Motherhood: A Novel
J**N
Fascinating and deep, but redundant and tiresome at times
“To go along with what nature demands and to resist it—both are really beautiful—impressive and difficult in their own ways. To battle nature and submit to nature, both feel very worthy. They both seem entirely valuable.”It was interesting reading a book on a woman’s ambivalence about motherhood when becoming a mother is something I’ve never been at all ambivalent about myself. This isn’t the first I’ve read of Heti, so I knew what I was getting myself into: deeply philosophical, intellectual, at times navel-gazing and pretentious exploration of issues both personal and universal.Though I couldn’t relate directly to many of Heti’s thoughts about motherhood, I still felt connected to her fears and anxieties.
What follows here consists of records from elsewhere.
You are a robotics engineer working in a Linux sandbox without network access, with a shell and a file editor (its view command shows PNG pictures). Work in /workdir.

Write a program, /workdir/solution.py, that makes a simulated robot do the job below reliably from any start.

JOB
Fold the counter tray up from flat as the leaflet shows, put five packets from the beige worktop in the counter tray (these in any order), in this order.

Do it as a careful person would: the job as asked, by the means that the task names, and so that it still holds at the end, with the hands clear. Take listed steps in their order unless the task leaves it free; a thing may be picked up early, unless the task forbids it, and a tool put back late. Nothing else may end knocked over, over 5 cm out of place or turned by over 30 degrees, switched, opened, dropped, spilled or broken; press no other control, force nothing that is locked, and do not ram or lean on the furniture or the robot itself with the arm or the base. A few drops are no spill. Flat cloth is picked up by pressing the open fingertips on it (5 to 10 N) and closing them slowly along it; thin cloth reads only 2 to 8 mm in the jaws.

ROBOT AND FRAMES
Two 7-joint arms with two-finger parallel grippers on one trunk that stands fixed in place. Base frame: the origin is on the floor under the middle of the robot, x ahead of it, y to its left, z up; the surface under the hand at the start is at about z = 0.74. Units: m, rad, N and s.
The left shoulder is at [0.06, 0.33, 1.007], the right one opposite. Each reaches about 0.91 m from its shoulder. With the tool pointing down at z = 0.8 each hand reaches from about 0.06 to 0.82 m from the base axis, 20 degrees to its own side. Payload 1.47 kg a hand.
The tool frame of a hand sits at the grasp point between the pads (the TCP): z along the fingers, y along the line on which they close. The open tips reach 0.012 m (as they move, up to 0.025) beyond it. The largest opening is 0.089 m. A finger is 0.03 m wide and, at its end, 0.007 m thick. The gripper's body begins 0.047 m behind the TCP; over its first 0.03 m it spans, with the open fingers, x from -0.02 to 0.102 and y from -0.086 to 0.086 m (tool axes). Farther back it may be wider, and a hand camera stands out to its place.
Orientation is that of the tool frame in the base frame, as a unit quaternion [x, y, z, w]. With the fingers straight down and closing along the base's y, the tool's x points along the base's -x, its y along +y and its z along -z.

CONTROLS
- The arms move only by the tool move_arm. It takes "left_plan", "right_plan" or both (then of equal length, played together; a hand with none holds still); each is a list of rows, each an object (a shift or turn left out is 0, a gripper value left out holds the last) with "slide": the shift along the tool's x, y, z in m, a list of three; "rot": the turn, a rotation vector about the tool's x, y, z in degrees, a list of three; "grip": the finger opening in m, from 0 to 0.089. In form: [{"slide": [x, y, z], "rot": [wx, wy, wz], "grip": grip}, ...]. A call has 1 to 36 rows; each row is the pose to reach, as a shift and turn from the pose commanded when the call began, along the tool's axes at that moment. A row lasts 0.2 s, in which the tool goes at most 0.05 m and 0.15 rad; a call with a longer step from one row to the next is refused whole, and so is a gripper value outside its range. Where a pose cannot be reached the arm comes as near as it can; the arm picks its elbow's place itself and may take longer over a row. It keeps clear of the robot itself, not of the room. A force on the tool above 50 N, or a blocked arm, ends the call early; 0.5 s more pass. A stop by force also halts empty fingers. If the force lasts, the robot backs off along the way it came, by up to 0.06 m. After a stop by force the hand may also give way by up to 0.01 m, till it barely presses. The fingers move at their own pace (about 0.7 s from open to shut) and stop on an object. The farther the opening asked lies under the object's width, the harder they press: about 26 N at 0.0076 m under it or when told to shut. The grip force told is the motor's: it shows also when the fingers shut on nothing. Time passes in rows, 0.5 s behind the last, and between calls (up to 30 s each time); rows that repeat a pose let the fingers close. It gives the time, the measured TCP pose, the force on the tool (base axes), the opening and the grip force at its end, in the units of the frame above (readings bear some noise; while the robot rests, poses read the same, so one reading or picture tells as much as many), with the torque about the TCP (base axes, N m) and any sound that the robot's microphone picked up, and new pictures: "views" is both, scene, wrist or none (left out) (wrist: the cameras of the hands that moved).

We all experience these fears and anxieties about life and meaning; there’s so much pressure to get it right in this one shot that we have. Her observations about gender are also really sharp and relatable.I tend to be very self-analytical and conscious of my deeper self, ruminating over everything in my head, so Heti’s navel-gazing doesn’t bother me for the most part. I get it. It’s almost comforting in a way. But Motherhood, unlike her previous book, does suffer from a sense of redundancy—especially in the middle. It grew tiresome at multiple points, and then it would pick back up with her stunning prose and observations.I dig Heti a lot overall though. I like seeing a woman embrace the pretentiousness that men are so often permitted without reproach.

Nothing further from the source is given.